Mas o homem afasta-se constantemente desta sua função, considerando muito mais fácil seguir o fluxo dos fenómenos à sua volta do que resistir, convencendo-se de que tudo fluí, que tudo é relativo.

Isto não significa que o caminho oposto não é muito difícil, de facto, o desejo de evitar a disciplina que deve acompanhar todo o contacto com Deus não é nada de recente. “O absoluto, pela sua natureza, requer a totalidade do homem. E ninguém gosta de ver o seu ego destruído. A santidade nunca foi fácil, e todos os que pensam o contrário são românticos, não tradicionalistas. O que é novo na mentalidade moderna não é a sua fraqueza, mas sim a sua desaprovação”. O homem moderno elevou a preguiça individual a uma fatalidade universal. A ignorância deu lugar ao agnosticismo, o pecado à doença, e a própria virtude à necessidade de perdoar.

Antes de apresentar as suas conclusões, o professor Cutsinger foca ainda um outro problema, sugerindo que a tradição continua a ser confundida com algo que é apenas cronologicamente antigo, sendo os tradicionalistas acusados de serem reaccionários. Por esta razão é fundamental insistir que a tradição em causa refere-se apenas a transmissões iniciadas em Deus, sendo a definição metafísica de tradição como tal, distinta da exposição doutrinal de qualquer tradição.

É óbvio, no entanto, que esta tradição não poderá ser outra coisa senão antiga, não sendo possível descobrir uma era em que esta não estivesse presente, resultando este facto da própria natureza infinita de Deus. Por esta razão, não será estranho encontrar sinais da tradição em qualquer parte e em qualquer altura que procurarmos. Mas a universalidade e a antiguidade são acidentais do ponto de vista metafísico, sendo os resultados da tradição, não a sua causa. Os Tradicionalistas têm assim a árdua tarefa de “defender o que é antigo, não como antigo mas como verdadeiro, como uma expressão temporal de algo que está simplesmente a brotar continuamente a partir da eternidade, sem pai, sem mãe, sem descida, não tendo nem princípio nem fim, mas criado como que para o Filho de Deus”.

Concluindo, o professor Cutsinger refere ainda que não há como contornar o facto de sermos talhados para o absoluto, caso contrário não seríamos nada, e que ser humano na sua plenitude implica ter conhecimento desta verdade.

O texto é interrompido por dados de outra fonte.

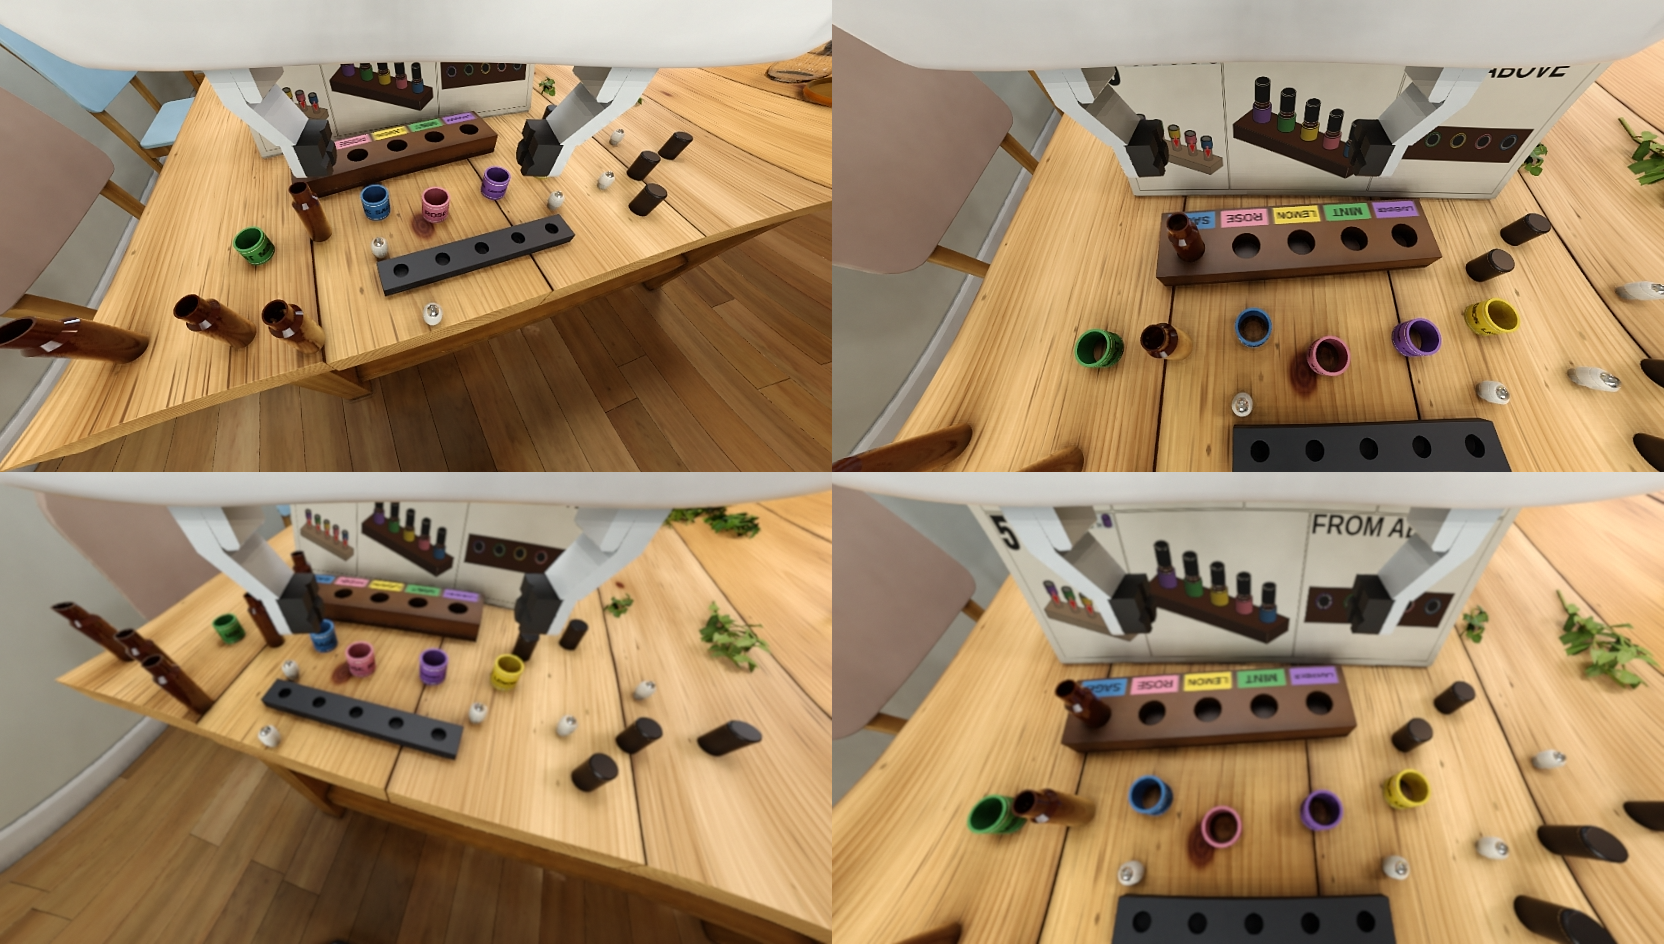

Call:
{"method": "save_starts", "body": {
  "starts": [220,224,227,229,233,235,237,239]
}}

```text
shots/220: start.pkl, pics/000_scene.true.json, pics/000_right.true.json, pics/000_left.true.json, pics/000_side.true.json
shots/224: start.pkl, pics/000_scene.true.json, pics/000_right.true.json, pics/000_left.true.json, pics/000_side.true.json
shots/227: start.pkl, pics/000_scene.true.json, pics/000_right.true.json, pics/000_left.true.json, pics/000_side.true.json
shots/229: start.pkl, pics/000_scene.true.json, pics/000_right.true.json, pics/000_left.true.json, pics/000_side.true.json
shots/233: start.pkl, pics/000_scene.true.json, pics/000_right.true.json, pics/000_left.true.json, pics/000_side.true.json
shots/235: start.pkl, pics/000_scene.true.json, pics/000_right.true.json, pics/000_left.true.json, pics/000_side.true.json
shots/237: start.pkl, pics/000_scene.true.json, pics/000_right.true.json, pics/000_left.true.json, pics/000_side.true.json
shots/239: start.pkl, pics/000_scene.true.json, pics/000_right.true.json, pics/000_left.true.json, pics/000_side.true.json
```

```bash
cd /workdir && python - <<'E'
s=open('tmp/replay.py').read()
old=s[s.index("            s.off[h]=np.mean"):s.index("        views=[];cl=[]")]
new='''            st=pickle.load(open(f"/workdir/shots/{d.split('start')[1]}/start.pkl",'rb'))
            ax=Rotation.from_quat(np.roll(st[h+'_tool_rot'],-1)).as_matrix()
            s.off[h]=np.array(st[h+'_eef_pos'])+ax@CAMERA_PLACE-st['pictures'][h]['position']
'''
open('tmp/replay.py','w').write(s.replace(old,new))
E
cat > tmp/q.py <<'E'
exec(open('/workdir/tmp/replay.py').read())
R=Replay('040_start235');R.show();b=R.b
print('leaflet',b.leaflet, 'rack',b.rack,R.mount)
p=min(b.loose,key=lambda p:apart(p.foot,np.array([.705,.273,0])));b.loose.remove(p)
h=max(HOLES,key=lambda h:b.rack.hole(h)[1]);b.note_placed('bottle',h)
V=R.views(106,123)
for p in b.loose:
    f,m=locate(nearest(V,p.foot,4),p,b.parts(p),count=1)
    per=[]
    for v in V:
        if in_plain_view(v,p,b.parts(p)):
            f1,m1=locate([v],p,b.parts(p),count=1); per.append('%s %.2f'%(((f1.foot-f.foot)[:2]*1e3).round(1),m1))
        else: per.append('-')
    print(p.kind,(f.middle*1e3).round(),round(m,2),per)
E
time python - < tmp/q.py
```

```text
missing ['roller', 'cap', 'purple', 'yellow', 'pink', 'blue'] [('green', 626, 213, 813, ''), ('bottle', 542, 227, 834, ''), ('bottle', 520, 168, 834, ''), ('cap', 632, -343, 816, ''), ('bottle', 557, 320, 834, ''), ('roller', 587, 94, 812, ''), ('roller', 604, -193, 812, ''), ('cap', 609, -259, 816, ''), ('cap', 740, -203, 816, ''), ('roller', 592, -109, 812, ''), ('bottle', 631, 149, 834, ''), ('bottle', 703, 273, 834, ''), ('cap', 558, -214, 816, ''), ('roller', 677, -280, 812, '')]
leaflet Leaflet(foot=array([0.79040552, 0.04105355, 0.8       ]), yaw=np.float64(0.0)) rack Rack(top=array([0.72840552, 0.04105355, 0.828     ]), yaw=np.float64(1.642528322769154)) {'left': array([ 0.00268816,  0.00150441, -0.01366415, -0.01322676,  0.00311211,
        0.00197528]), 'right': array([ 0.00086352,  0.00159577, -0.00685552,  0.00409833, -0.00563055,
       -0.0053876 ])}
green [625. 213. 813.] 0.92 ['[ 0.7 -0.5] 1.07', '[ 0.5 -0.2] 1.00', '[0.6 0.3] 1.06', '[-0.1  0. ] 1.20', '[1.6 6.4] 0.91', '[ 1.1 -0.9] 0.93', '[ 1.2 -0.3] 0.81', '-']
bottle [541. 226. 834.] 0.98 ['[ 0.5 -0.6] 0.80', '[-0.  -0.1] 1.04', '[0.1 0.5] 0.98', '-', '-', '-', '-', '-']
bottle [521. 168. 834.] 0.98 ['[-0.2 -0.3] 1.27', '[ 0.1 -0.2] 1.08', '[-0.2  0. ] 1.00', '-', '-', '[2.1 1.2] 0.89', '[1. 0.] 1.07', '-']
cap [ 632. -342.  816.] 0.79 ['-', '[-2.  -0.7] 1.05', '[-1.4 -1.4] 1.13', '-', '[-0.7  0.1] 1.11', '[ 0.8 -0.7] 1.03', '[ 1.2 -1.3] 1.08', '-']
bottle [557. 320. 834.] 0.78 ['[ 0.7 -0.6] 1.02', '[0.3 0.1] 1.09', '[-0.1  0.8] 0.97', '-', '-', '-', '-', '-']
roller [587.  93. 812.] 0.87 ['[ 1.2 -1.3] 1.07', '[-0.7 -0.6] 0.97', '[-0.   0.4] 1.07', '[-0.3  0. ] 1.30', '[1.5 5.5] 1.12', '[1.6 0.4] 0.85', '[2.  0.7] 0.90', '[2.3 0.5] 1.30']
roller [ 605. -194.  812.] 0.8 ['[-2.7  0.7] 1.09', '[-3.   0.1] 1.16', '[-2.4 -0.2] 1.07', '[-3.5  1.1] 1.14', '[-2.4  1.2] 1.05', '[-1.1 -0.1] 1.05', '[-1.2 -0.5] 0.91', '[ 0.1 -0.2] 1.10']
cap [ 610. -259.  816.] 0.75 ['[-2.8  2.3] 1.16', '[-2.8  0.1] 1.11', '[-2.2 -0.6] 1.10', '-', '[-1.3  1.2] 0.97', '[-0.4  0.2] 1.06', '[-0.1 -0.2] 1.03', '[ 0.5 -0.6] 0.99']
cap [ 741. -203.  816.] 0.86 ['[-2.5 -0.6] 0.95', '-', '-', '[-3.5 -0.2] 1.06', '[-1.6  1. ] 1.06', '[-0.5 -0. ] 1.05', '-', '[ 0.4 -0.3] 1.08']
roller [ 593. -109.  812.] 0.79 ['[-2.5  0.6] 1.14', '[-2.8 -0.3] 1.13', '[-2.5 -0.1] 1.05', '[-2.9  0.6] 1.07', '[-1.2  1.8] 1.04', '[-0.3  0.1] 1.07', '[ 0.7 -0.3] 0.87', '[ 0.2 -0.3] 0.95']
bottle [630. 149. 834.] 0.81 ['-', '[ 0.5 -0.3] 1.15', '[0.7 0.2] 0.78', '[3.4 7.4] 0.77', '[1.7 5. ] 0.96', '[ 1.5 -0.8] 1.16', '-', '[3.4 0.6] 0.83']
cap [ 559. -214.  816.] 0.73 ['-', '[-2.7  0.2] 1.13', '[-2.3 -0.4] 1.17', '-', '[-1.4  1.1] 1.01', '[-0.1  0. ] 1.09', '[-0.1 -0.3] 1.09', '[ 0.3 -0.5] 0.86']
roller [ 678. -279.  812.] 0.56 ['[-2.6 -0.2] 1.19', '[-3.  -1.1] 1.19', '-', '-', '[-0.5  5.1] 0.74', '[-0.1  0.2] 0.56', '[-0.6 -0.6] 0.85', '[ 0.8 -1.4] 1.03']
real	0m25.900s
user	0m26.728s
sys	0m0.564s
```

Os modernistas e pós-modernistas nas suas críticas não podem deixar de procurar falar verdade e, assim, não conseguem evitar ser metafísicos. A falta de lógica das suas posições atestam exactamente este facto. “Pois é precisamente quando as suas posições implodem que eles atestam, apesar de contra eles próprios, a razão subjacente da tradição, a qual é transmitir o que precisamos por forma a nos tornarmos o que somos. Eles confessam que ao abdicar da sua vocação como projecção de Deus, o homem precisa agora de ajuda exterior. Ele depende de símbolos da verdade, os quais estão enterrados no interior do seu coração”. E quanto às objecções de falta de critério e protestos contra o facto de a revelação estar longe de ser auto-evidente, contra as acusações de que estas posições são muito abstractas, pretensiosas e antiquadas, apenas se pode dizer o seguinte: “Eles continuarão necessariamente a falar como homens – homens caídos que, como eu, anseiam pela verdade que liberta, para os quais a tradição na vida contemporânea pode ainda tornar completos”.